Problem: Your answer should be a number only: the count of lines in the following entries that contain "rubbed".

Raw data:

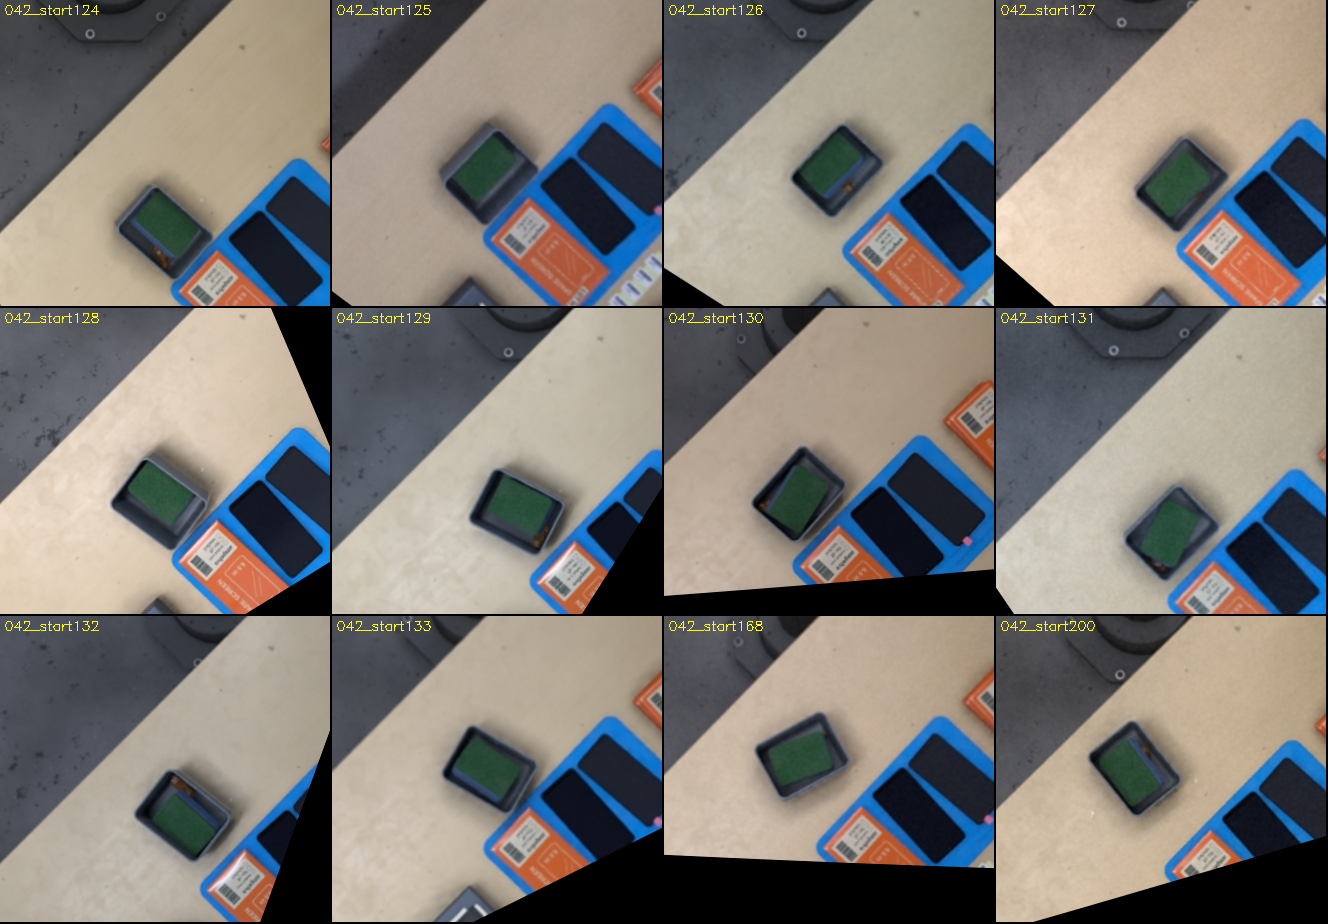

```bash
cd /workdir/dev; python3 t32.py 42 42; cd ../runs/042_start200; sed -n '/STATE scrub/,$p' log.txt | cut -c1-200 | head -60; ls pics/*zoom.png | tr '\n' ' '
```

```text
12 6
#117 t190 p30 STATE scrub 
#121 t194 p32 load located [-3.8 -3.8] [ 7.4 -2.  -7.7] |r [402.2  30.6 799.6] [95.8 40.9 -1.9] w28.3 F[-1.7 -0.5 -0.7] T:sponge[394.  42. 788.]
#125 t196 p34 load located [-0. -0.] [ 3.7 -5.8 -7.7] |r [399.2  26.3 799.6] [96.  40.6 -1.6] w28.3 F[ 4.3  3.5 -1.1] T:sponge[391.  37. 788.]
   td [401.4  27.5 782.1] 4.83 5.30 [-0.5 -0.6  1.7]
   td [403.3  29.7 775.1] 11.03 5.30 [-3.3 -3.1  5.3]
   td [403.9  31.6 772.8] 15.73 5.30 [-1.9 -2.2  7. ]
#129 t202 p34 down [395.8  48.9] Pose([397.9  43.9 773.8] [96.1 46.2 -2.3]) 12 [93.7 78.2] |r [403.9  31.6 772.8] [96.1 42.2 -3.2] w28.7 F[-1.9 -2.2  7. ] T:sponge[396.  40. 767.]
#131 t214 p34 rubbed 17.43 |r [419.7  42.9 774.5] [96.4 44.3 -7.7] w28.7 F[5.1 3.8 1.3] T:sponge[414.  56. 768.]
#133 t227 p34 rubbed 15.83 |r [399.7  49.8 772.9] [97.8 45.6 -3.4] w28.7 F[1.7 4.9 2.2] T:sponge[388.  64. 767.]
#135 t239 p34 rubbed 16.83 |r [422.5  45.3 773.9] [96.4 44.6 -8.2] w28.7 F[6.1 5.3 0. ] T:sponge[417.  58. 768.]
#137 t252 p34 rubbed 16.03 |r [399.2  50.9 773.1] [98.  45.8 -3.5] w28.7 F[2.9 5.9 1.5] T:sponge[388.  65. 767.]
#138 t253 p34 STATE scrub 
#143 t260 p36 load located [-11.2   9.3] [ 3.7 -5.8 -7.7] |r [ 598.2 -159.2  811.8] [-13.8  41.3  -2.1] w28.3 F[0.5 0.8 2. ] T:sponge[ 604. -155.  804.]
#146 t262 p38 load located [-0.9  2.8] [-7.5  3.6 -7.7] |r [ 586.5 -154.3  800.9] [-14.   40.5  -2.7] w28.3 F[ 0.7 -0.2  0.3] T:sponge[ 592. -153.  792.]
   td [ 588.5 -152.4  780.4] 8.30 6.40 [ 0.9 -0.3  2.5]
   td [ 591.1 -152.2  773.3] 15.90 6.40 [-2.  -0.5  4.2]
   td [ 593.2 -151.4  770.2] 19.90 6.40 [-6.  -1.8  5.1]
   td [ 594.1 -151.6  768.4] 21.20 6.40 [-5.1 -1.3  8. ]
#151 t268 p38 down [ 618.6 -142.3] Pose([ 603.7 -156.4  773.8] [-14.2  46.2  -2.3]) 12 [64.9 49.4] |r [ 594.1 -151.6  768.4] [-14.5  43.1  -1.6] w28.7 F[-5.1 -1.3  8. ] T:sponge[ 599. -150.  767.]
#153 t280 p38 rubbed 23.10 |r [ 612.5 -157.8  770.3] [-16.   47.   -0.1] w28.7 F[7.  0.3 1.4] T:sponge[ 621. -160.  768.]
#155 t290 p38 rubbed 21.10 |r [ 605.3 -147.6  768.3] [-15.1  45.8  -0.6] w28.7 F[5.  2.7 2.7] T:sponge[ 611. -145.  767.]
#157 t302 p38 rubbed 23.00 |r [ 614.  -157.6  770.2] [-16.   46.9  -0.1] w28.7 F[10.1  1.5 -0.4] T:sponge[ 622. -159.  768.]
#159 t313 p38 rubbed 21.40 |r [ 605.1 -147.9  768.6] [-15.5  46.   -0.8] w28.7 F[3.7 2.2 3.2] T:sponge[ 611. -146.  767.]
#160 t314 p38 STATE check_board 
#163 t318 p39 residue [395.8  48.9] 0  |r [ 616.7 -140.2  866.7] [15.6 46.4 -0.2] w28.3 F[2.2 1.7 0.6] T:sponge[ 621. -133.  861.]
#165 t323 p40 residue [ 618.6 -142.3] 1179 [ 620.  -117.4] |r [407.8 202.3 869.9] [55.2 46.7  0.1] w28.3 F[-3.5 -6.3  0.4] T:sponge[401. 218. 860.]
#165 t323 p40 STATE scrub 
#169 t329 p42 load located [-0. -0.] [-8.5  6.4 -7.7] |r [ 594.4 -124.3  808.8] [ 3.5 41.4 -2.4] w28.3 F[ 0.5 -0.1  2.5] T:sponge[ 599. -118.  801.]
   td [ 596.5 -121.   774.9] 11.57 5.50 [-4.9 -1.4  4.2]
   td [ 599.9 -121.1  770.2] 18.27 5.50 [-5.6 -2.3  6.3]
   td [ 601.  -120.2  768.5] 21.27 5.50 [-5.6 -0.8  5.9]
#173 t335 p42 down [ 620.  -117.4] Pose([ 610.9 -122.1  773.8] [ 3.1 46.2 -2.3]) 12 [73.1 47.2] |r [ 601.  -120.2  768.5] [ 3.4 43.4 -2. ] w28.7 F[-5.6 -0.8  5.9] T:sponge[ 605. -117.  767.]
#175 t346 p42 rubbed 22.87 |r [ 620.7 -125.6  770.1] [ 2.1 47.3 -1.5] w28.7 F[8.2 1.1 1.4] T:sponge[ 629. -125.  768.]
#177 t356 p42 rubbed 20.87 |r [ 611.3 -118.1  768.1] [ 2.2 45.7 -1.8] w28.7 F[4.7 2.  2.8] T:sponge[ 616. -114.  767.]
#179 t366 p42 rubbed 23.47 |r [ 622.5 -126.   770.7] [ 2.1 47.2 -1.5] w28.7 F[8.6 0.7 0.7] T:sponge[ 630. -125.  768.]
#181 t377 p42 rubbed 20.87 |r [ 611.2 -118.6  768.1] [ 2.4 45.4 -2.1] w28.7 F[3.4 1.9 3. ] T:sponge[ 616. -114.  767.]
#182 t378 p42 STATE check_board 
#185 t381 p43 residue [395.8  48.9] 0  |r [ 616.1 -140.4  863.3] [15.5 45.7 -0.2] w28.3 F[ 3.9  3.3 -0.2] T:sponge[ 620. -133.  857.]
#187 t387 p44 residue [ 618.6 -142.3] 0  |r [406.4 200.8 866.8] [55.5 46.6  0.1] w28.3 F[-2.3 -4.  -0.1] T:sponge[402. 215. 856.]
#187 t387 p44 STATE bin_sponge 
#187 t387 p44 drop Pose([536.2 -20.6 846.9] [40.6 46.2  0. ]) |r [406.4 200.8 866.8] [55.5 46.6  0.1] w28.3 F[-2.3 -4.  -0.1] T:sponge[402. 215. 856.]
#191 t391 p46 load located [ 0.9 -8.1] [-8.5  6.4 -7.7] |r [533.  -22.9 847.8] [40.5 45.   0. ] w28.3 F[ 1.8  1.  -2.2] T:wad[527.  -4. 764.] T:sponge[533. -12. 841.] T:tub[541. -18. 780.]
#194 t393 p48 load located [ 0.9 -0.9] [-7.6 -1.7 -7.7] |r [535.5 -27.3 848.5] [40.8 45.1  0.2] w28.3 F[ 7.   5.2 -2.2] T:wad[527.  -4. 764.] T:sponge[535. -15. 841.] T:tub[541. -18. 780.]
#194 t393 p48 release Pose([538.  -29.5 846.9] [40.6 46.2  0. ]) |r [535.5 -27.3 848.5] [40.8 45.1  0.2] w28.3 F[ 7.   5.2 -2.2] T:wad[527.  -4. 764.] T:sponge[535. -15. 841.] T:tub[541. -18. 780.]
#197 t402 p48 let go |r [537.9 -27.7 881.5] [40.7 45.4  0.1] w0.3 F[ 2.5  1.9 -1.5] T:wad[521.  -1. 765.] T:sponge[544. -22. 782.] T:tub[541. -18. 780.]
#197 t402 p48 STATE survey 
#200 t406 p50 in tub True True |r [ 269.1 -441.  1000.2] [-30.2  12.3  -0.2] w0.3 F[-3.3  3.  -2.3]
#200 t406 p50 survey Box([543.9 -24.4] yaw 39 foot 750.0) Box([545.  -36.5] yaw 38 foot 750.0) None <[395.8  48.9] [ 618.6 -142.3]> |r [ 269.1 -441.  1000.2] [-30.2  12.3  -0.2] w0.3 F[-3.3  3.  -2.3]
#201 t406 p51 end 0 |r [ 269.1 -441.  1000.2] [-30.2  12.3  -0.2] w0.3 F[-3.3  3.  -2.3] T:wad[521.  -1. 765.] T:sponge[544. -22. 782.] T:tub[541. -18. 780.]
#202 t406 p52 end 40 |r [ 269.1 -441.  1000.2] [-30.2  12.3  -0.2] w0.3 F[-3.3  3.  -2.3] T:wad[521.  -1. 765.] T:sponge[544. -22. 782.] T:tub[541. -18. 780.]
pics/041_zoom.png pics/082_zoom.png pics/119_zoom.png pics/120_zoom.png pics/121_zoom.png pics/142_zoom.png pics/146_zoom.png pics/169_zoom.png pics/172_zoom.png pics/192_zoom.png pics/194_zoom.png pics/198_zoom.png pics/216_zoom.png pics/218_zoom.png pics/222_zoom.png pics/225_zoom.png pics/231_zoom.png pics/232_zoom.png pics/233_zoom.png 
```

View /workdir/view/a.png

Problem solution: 12